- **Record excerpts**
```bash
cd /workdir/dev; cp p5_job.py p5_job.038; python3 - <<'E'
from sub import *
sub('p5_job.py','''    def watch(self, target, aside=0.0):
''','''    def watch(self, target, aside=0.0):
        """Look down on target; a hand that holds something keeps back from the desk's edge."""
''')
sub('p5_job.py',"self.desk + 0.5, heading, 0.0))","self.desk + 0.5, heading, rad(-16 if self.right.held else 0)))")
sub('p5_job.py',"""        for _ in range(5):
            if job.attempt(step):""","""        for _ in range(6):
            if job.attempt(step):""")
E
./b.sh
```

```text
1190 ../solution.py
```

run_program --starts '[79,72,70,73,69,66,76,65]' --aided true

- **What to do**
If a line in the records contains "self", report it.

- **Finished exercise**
sub('p5_job.py','''    def watch(self, target, aside=0.0):
''','''    def watch(self, target, aside=0.0):
sub('p5_job.py',"self.desk + 0.5, heading, 0.0))","self.desk + 0.5, heading, rad(-16 if self.right.held else 0)))")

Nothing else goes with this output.